Carbon bill could mean closure – NZ Steel
NZ Steel has told MPS it may be forced to close with the loss of thousands of jobs if changes aren’t made to the Climate Change Response Bill, which is being considered by Parliament.
The proposed law change, commonly known as the ‘‘Zero Carbon Bill’’, aims to ensure ‘‘net zero’’ emissions for most greenhouse gases by 2050.
NZ Steel’s New Zealand holding company Tasman Steel reported a 40 per cent increase in its net profit to $74m in the year to June, despite a 2 per cent drop in sales to $880m.
But NZ Steel said in a submission to Parliament’s Environment select committee that by failing to adequately recognise the issue of ‘‘competitiveness’’, the legislation could kill the industry.
‘‘There is a very real prospect ... we may set up policy decisions that could result in the closure of steel-making in New Zealand,’’ it warned.
The company employs more than 1400 staff at its steel mill in Glenbrook and at Pacific Steel in Otahuhu in South Auckland, and estimated that it provided work indirectly for another 2500 people.
The Glenbrook mill consumes about 800,000 tonnes of coal to manufacture about 650,000 tonnes of steel each year, mostly for domestic use.
‘‘The Glenbrook community is built around the mill. It cannot be overstated what the closure will mean to our community,’’ NZ Steel said in its submission.
If the Glenbrook mill was to close, the significant capital cost of restarting production meant the likelihood of steel-making returning to New Zealand ‘‘would be close to zero’’, it added.
It is not the first time the Australian-owned company – a division of Melbourne-based Bluescope Steel – has threatened closure.
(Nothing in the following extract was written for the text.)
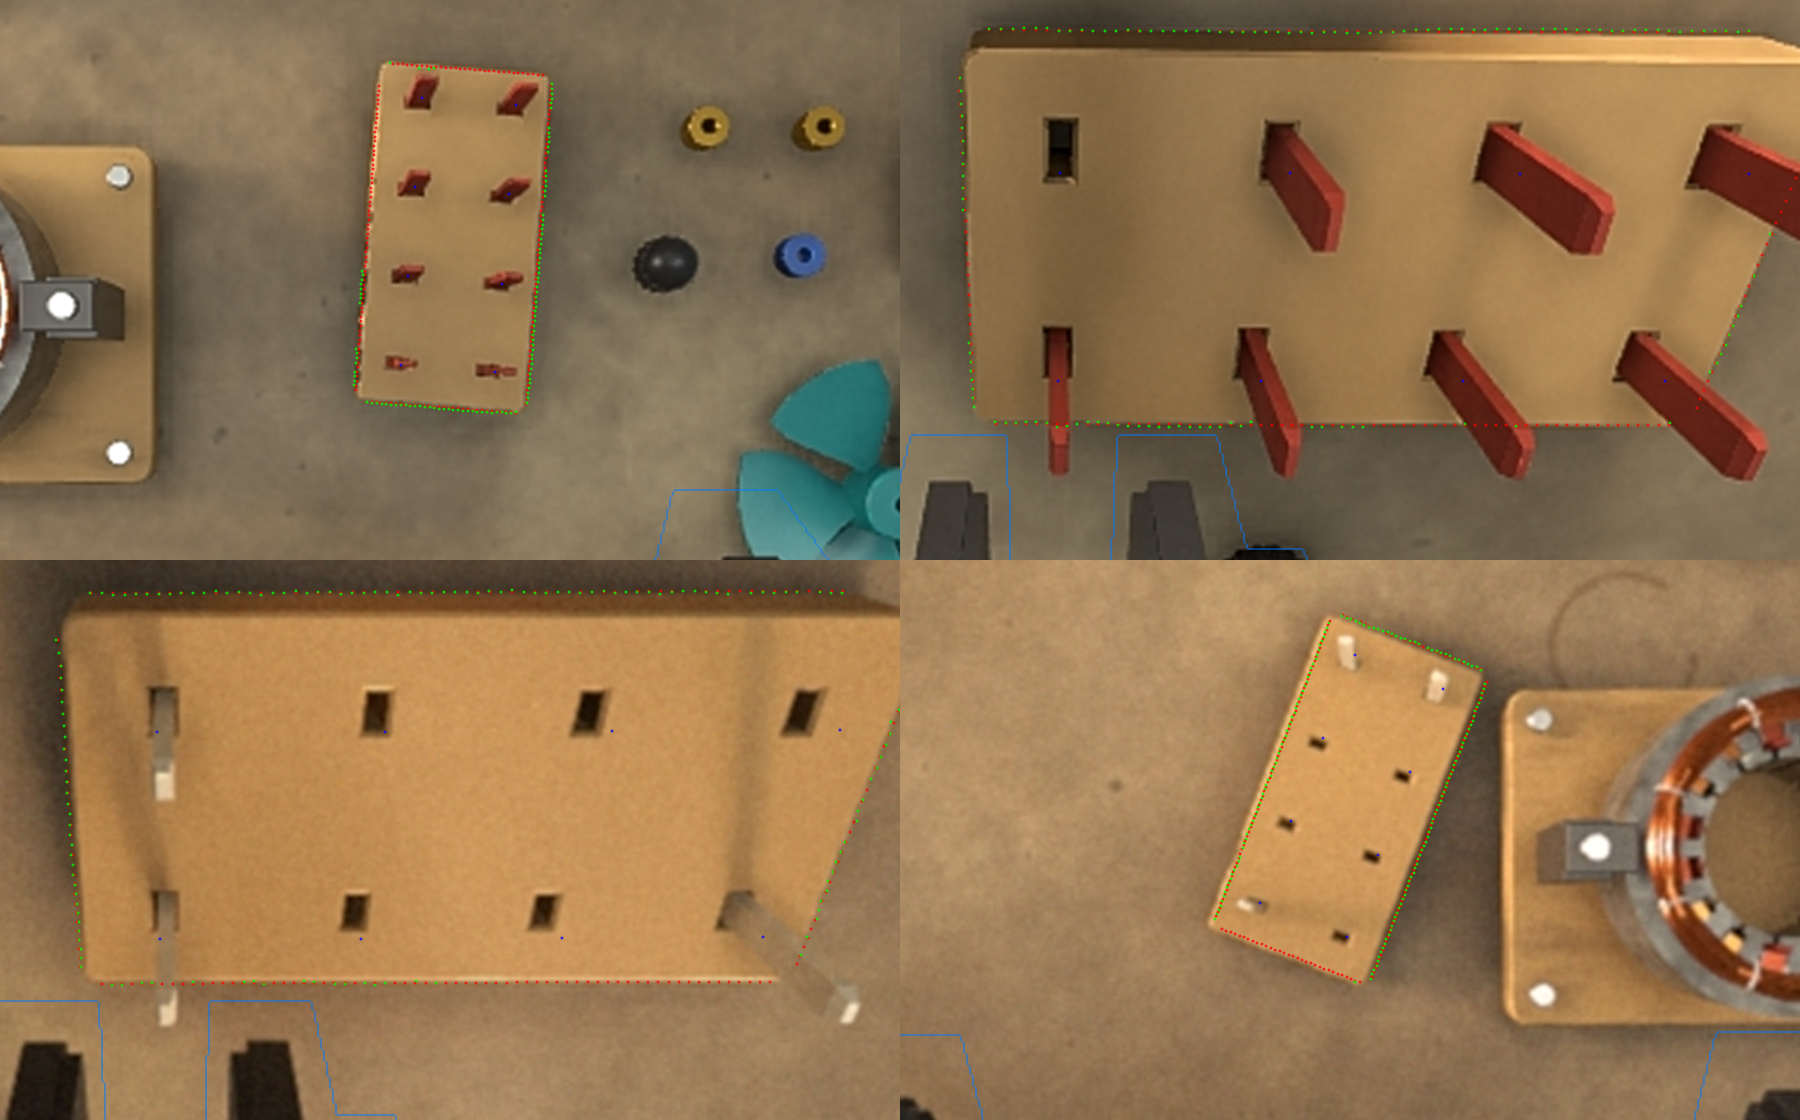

The company warned the Productivity Commission in 2017 that if its net carbon cost increased even marginally, ‘‘steel making in New Zealand would be imperilled’’.
NZ Steel also told the Electricity Authority in 2016 that proposed changes to electricity transmission pricing created a ‘‘material risk of a partial close down’’.
The company currently receives about 90 per cent of the carbon credits it needs for free from the Government, under an arrangement designed to assist highly emissions-intensive businesses that are exposed to world trade.
NZ Steel acknowledged the Zero Carbon Bill would not ‘‘directly impact’’ the provision of those credits, which are instead governed by the Emissions Trading Scheme.
But it said the legislation should be amended to remove proposed new restrictions on the use of carbon credits purchased from overseas.
There has been controversy over where the company has purchased such credits from previously.
Gareth Morgan’s Morgan Foundation named NZ Steel as the country’s fifth-largest buyer of ‘‘fraudulent carbon credits’’ in a 2016 report.
That report said New Zealand as a country was highly-reliant on cheap credits bought from Russia and the Ukraine, the vast majority of which had not been generated by any actual reduction in emissions.
NZ Steel responded that it had always complied with ‘‘all the conditions on carbon credits set by the New Zealand government’’.
‘‘It’s important to us that any units we do purchase are environmentally credible going forward as well,’’ it said.
Its submission to the select committee said that the legislation should be ‘‘more supportive’’ of international trading in ‘‘credible’’ carbon credits.